Medicare panel backs $93K cancer drug Provenge

WASHINGTON (AP) — Medicare advisers on Wednesday supported the effectiveness of the prostate cancer drug Provenge, an innovative therapy that has prompted questions about the cost of medical care and the government's role in paying for it.

The vote by a 14-member panel of outside experts amounts to a recommendation that Medicare pay for Provenge, which costs $93,000 per patient and extends life an average of four months.

The Centers for Medicare and Medicaid Services will make a final decision on the drug in March, and a positive ruling would make the drug available to tens of thousands of seniors diagnosed with prostate cancer. Most analysts expect Medicare to pay for the drug, giving drugmaker Dendreon Corp. a blockbuster product worth up to $2 billion in sales per year.

The agency already pays for other innovative cancer drugs from companies such as Genentech and Eli Lilly that have similar price tags and survival benefits.

Medicare is legally prohibited from considering price when deciding whether to pay for a new treatment, and the agency's decision to review Provenge prompted outrage from some patient groups who said the drug should be paid for immediately.

But experts say that as health care costs climb, both public and private insurance providers are being forced to demand better evidence for new drugs' benefits.

"CMS will never admit that cost is a part of the reason they opened up the national coverage decision, but I think it definitely is," said David Blaszczak, a Potomac Research Group analyst who previously worked for the agency. "If this product was only $200 we wouldn't be going through this process."

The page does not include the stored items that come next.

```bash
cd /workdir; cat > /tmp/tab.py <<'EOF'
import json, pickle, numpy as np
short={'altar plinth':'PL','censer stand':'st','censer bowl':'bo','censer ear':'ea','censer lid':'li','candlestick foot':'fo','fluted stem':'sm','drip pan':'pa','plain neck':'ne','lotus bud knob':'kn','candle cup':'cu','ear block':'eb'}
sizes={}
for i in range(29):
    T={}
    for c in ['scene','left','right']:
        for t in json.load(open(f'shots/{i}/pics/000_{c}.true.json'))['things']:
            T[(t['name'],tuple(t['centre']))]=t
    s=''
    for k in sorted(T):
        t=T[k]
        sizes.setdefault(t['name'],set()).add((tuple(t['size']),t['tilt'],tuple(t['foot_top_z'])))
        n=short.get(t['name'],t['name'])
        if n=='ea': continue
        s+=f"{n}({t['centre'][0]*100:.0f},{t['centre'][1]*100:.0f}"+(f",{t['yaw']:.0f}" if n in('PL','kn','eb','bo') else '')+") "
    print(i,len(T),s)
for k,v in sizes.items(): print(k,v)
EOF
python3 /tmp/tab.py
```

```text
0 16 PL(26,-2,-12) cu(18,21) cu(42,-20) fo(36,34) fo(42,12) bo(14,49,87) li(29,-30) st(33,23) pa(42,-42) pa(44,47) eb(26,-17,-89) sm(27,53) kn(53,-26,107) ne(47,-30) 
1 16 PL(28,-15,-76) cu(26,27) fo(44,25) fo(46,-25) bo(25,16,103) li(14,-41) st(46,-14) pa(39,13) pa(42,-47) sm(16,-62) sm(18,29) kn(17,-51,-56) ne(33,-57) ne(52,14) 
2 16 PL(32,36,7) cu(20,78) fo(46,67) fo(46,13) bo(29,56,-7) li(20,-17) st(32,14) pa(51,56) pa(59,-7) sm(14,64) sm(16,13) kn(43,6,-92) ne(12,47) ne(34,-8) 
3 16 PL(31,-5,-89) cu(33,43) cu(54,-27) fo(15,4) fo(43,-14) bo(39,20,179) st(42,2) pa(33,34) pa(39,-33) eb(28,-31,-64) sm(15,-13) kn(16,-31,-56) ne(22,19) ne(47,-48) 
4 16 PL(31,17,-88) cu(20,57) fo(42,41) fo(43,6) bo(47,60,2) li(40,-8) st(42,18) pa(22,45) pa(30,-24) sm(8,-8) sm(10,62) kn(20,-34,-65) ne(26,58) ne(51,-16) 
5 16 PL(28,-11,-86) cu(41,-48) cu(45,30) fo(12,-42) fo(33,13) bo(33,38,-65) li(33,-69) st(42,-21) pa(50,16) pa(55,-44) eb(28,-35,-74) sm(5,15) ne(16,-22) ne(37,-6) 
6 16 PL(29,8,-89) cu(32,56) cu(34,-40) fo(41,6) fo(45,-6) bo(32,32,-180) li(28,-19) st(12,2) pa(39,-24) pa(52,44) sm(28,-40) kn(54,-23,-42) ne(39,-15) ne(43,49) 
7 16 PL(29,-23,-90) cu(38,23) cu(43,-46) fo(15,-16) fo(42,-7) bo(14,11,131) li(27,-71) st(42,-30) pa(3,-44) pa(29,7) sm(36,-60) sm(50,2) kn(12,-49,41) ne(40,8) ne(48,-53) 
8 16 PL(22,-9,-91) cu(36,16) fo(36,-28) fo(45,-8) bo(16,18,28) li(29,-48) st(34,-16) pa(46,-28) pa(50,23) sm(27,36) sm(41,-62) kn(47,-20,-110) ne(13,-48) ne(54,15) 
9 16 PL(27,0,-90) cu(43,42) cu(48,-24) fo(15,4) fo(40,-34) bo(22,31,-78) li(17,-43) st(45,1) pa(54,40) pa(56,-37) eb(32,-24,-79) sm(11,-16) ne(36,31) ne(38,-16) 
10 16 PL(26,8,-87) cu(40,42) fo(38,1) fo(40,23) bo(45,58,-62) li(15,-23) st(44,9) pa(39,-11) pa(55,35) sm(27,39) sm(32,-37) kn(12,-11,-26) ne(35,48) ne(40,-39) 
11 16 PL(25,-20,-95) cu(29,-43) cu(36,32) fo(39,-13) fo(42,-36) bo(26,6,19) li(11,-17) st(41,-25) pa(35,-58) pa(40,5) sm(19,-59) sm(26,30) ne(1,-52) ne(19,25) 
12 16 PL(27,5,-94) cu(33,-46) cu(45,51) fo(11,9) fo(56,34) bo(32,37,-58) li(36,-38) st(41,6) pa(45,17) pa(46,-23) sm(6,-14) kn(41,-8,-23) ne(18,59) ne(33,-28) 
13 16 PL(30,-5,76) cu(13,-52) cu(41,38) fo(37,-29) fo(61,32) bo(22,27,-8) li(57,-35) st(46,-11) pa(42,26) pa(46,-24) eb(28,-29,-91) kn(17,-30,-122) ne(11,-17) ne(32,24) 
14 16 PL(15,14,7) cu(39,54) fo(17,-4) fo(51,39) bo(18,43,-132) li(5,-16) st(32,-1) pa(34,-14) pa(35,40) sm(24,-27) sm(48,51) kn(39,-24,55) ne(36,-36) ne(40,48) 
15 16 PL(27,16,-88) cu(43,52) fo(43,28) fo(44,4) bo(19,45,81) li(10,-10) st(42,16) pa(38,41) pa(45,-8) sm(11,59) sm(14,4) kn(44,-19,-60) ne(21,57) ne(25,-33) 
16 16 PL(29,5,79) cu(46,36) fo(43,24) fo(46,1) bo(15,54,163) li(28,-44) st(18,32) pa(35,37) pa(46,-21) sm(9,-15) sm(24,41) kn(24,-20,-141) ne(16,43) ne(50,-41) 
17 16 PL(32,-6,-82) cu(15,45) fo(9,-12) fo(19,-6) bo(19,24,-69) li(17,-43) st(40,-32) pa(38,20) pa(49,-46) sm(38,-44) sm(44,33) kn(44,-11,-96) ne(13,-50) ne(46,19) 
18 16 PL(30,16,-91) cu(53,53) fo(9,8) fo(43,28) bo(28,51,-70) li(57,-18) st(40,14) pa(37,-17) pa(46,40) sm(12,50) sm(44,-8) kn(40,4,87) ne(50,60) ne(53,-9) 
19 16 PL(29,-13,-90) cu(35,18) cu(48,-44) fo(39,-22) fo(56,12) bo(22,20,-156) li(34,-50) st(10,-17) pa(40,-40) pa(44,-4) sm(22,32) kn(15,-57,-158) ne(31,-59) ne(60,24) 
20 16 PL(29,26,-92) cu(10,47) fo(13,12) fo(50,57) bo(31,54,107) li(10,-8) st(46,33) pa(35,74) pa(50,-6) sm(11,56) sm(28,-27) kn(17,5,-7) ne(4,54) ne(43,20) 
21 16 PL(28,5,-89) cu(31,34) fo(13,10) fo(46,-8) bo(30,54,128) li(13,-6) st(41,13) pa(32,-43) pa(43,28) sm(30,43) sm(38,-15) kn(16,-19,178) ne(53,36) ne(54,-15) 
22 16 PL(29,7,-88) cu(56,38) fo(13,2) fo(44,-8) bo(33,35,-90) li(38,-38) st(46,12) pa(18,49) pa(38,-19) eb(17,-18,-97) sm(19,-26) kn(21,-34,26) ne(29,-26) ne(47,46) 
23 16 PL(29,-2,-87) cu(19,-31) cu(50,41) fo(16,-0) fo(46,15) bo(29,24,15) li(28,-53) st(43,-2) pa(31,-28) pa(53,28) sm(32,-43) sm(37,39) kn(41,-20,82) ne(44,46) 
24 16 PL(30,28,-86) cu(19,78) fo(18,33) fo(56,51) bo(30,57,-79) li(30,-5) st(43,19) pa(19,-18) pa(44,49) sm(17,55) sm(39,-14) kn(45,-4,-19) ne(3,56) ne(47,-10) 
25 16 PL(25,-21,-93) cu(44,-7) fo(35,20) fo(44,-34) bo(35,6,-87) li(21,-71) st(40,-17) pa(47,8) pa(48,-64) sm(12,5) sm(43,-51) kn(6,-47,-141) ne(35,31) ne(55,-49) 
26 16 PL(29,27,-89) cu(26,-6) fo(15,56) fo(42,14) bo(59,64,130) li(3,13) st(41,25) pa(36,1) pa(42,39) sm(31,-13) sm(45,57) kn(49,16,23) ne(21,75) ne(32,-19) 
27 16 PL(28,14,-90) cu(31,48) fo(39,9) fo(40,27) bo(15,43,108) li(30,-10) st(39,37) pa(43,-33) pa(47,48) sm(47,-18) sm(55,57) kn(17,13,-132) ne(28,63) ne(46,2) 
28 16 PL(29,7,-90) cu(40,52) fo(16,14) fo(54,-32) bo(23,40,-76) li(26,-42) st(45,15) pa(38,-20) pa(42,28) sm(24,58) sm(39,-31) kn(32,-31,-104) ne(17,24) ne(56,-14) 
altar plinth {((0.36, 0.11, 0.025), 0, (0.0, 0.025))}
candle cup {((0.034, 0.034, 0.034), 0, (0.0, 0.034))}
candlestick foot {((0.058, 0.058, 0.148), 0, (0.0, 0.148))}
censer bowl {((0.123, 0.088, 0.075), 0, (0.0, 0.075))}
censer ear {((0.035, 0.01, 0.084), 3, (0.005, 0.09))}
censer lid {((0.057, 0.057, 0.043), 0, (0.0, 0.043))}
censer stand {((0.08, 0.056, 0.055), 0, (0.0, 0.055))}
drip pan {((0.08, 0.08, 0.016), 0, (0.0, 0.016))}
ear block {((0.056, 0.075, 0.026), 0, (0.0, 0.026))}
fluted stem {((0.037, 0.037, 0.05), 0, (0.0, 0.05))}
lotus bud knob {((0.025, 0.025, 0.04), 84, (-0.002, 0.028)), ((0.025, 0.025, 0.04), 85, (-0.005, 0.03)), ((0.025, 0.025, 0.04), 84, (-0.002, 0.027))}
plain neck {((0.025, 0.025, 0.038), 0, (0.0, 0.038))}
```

The Food and Drug Administration approved Provenge in April as the first cancer drug that uses the body's own immune system to fight the disease, offering an alternative to chemotherapy drugs that attack cancerous and healthy cells at the same time.

Most observers expected Medicare to pay for it immediately, as it does with most drugs. But Medicare officials said in June they would conduct their own review, triggering protests from patient groups.

"We believe that if the FDA approves a treatment option, that Medicare and insurance companies should provide unrestricted access," said Tom Kirk, president of US Too International, a prostate cancer advocacy group, in a petition to Medicare officials.

Medicare officials say cost has nothing to do with its review, and point out they have conducted similar reviews of four other cancer drugs in recent years.

Instead, the agency's review is aimed at clearing up bureaucratic confusion among Medicare carriers across the country, some of whom already pay for Provenge, while others do not, CMS spokesman Don McLeod said.

"When this happens, we frequently look at creating a national policy to clear up the conflict," McLeod said. "What we're doing is not unusual."

Dan Mendelson, president of Avalere Health consultants, says Medicare's review of Provenge is primarily a signal to drugmakers that the agency will not automatically pay for drugs just because they have been cleared by the FDA. Medicare officials want to see more data on how drugs work in the more than 47 million seniors covered by the program.

"It is an important and valid thing for the government to seek further evidence about how a medicine works in the Medicare population, but this is coming out at a very politically charged time," said Mendelson, who worked on health care issues in the Clinton administration.

Earlier this month, Republicans swept Democrats out of power in the House of Representatives and state capitals, in part by campaigning against President Obama's health care overhaul passed in March. The plan is designed to cover 30 million additional Americans while reducing health care costs in the long run. But Republicans have vowed to repeal the law, which they've called a "government takeover" that will ration care for patients.